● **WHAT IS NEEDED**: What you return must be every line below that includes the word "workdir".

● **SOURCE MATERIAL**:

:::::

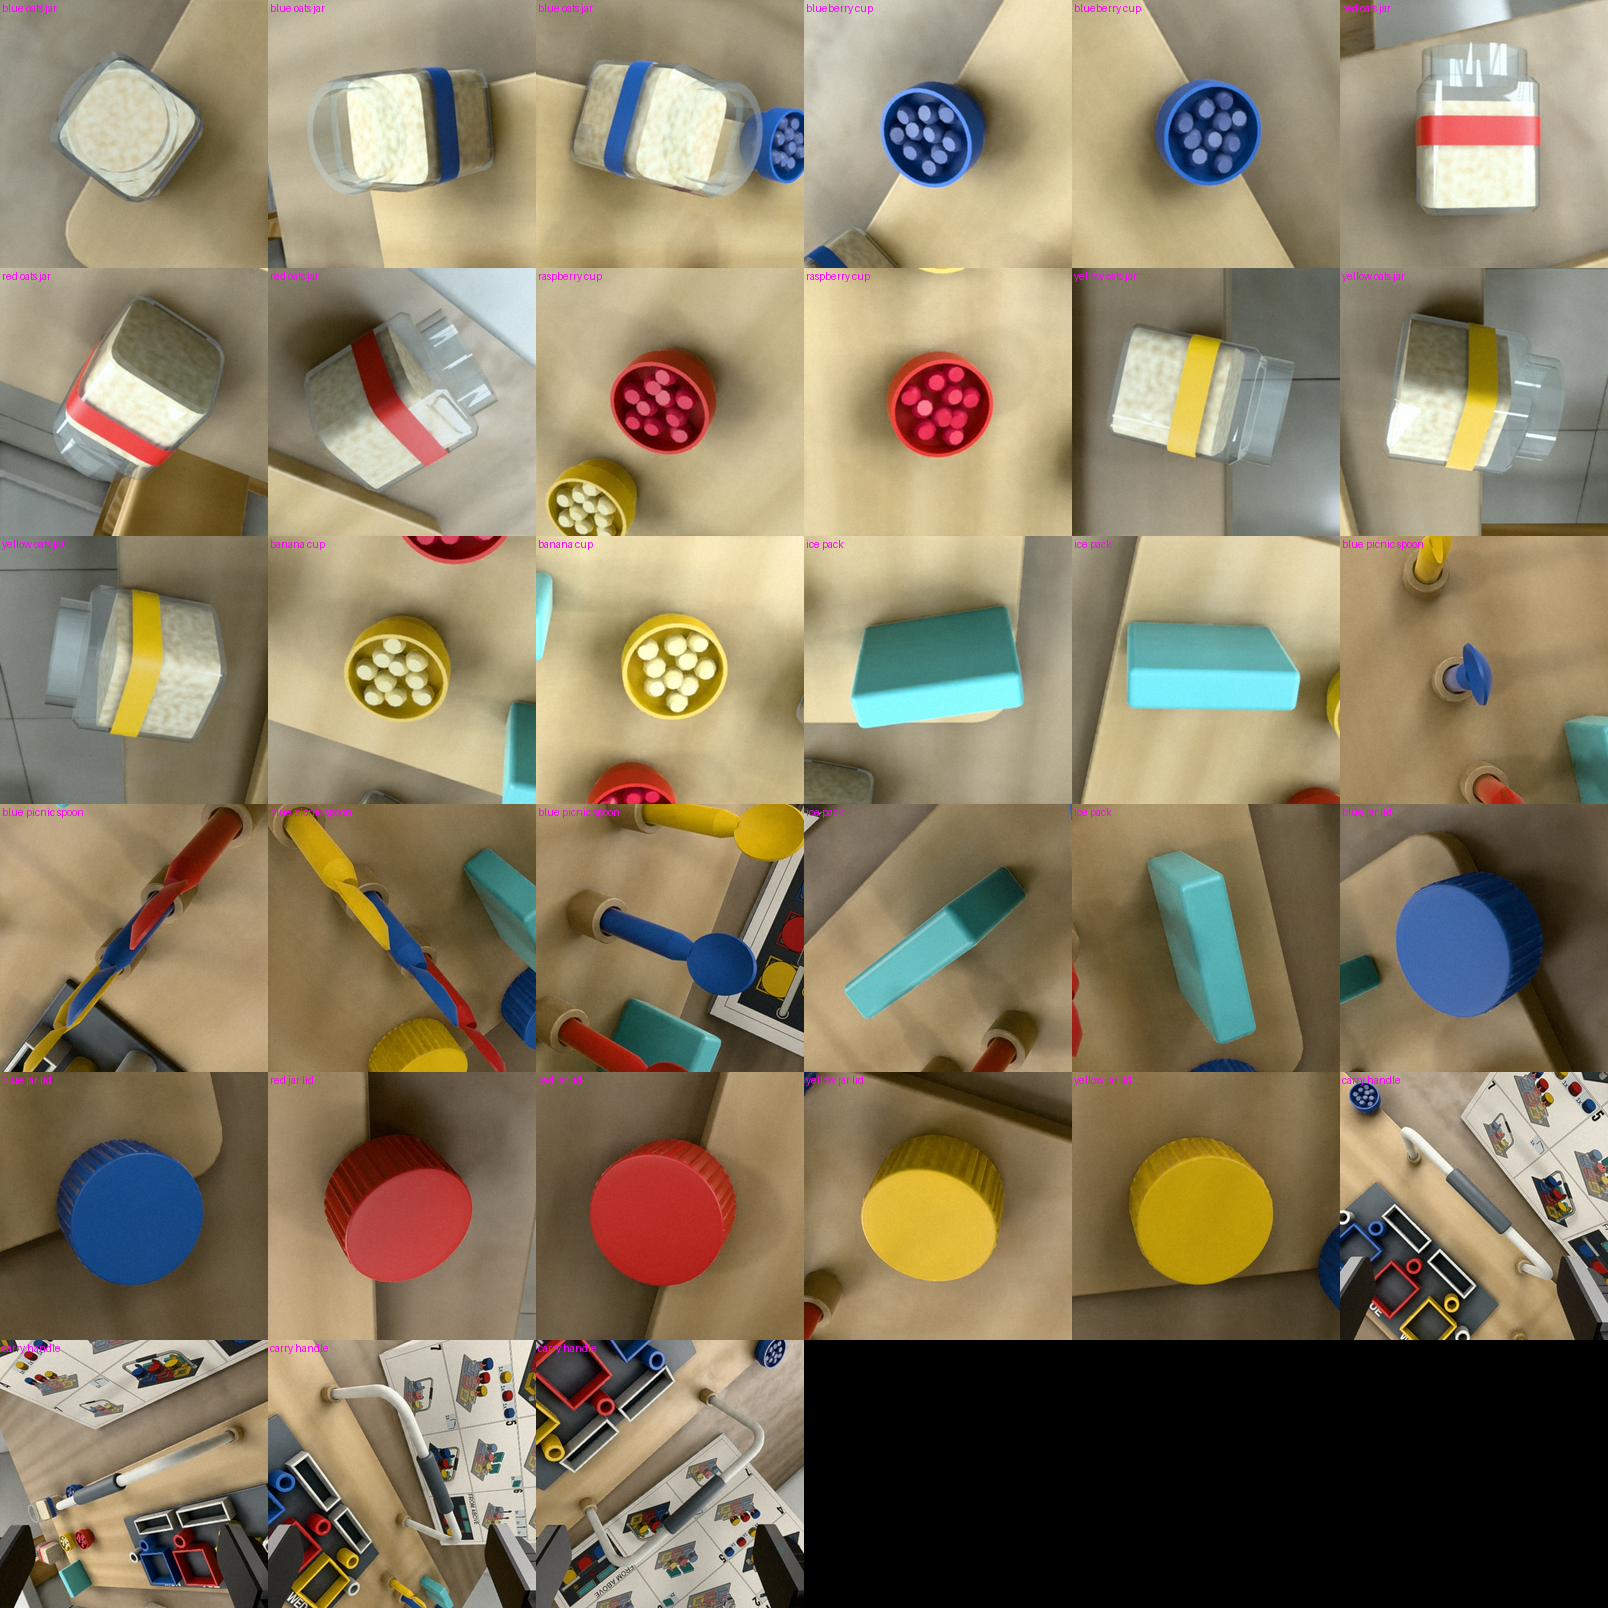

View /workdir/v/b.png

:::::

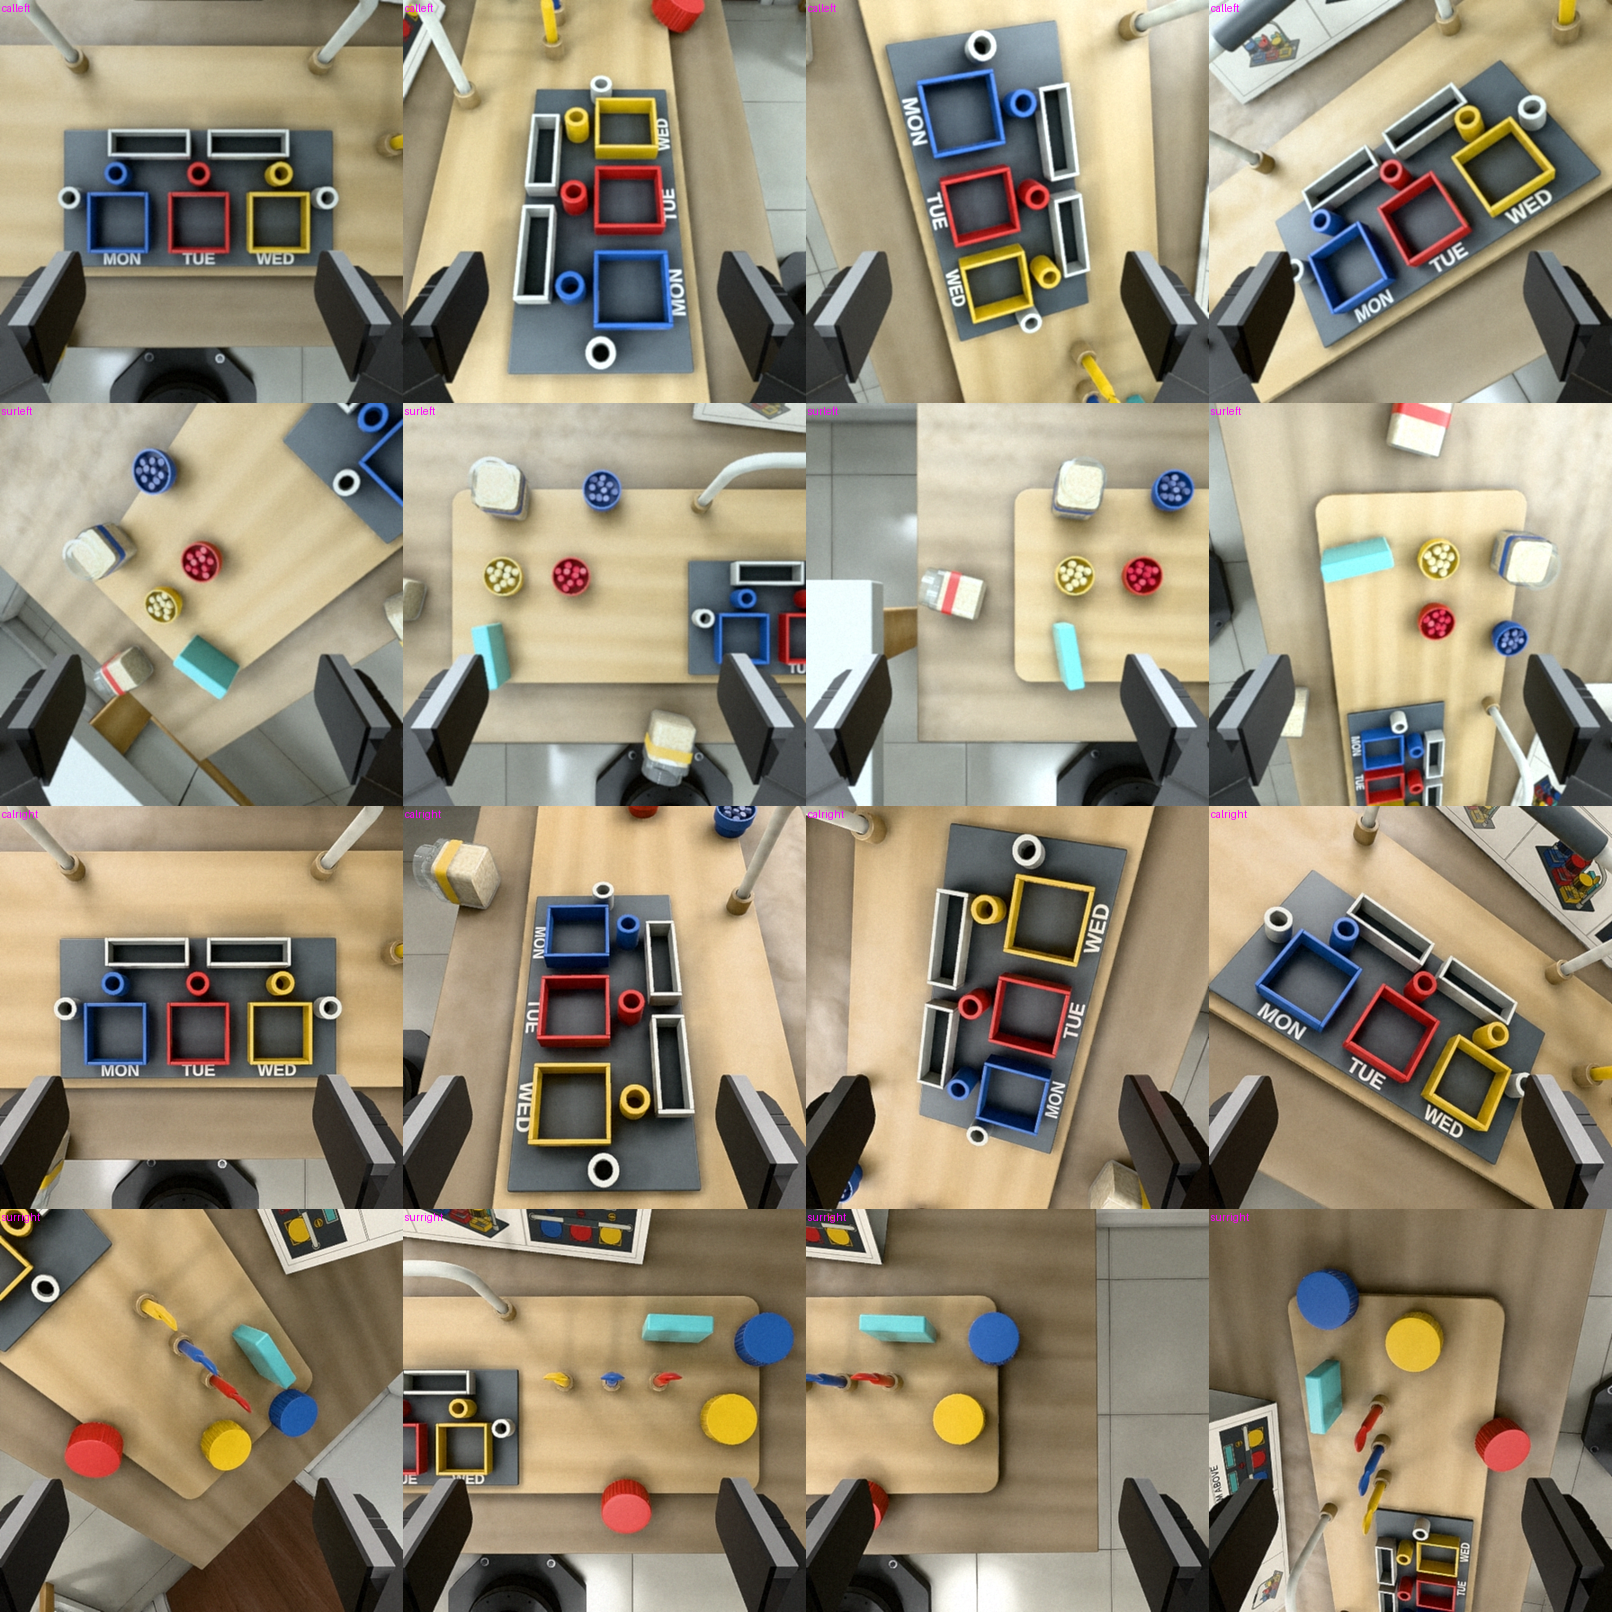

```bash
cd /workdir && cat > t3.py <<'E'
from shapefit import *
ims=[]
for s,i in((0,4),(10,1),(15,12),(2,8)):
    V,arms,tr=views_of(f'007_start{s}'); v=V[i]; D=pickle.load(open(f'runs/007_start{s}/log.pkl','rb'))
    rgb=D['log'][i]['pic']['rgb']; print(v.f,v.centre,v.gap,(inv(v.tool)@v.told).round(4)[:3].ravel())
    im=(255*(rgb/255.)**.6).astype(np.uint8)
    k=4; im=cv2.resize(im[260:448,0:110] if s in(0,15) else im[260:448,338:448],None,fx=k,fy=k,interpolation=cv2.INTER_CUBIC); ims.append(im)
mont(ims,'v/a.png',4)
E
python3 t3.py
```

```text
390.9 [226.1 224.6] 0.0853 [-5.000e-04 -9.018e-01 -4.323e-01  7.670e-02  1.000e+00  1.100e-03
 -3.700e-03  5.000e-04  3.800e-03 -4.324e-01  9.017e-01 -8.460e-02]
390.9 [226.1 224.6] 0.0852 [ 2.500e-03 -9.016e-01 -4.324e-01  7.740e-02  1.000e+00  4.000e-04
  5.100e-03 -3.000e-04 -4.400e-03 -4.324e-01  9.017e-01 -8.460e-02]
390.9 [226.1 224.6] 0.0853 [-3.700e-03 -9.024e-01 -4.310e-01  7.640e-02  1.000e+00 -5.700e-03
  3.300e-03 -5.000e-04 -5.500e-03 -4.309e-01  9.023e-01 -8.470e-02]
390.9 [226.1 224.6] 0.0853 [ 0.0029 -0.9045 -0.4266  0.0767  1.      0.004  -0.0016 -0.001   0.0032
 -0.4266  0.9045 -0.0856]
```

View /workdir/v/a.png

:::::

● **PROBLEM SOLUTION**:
View /workdir/v/b.png
cd /workdir && cat > t3.py <<'E'
View /workdir/v/a.png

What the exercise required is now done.